The risk managers suggested bankers should explain proposed transactions rather than advocate for their approval, the people said. They cited an email a banker wrote when the loan to Wiese was proposed. The banker said the firm could quickly readjust the loan if an emergency began to arise, thanks to strong contact with Wiese and his relationships with Alex Wilmot-Sitwell and Richard Gush, senior bankers then overseeing Europe and South Africa, respectively, according to an excerpt reviewed by Bloomberg.

Bank of America told staff last week that Wilmot-Sitwell, who helped run the bank’s Brexit planning, decided to leave to pursue other opportunities. Reached by Bloomberg, he said he wasn’t aware of the banker’s email and disputed the depth it implied of his relationship with Wiese. He said he didn’t have responsibility for covering Wiese’s or Steinhoff’s banking needs.

‘Wake-Up Call’

Risk officials were asked why they let the loan proceed if they had concerns about it, the people said. The officials have authority to stop transactions but, like their counterparts in equities and banking, let it proceed.

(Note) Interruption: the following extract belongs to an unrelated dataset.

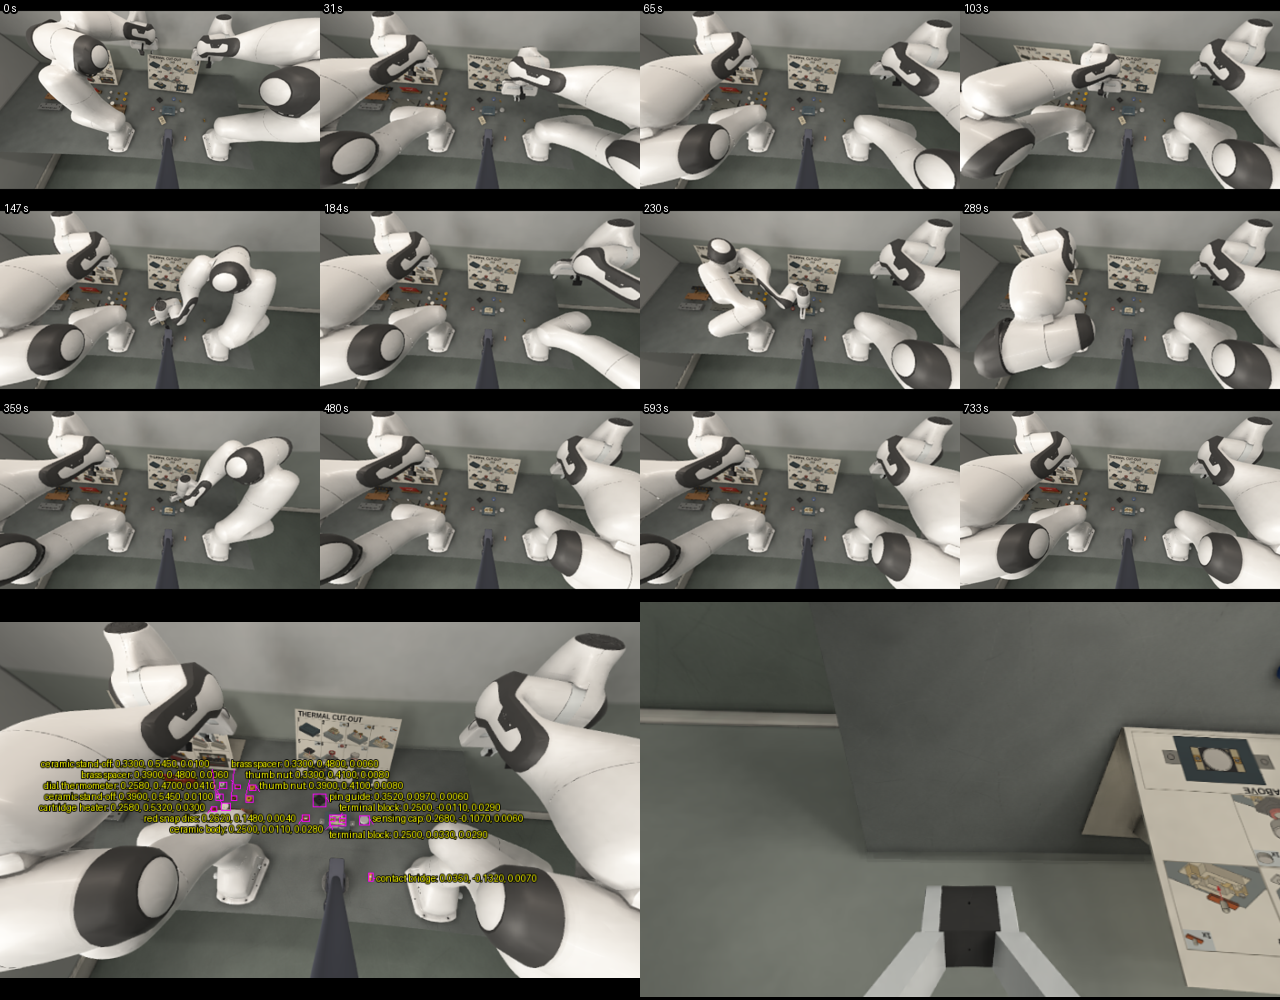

Atop the bank, some directors gradually seemed to be appeased with what they were hearing. The board’s risk committee invited equities head Fabrizio Gallo and corporate and investment banking chief Christian Meissner to at least two closed-door meetings to explain the loan, the people said. Some directors expressed dissatisfaction with their presentations in late January, but later warmed up when the duo returned to separately speak about broader topics in March, the people said. Fixed-income co-heads Bernard Mensah and James DeMare also answered questions about their unit’s financing operations.

CEO Moynihan acknowledged on a January conference call, without naming the client, that the incident in the fourth quarter was a “wake-up call.” He vowed the bank would figure out how to steer clear of similar events.

“What are the lessons learned, and what did we do right or wrong in that, and how do we avoid that in the future?” he said on the call. “The team has spent significant time doing that. We weren’t happy with it from the top of the house through to the actual people who were involved in it.”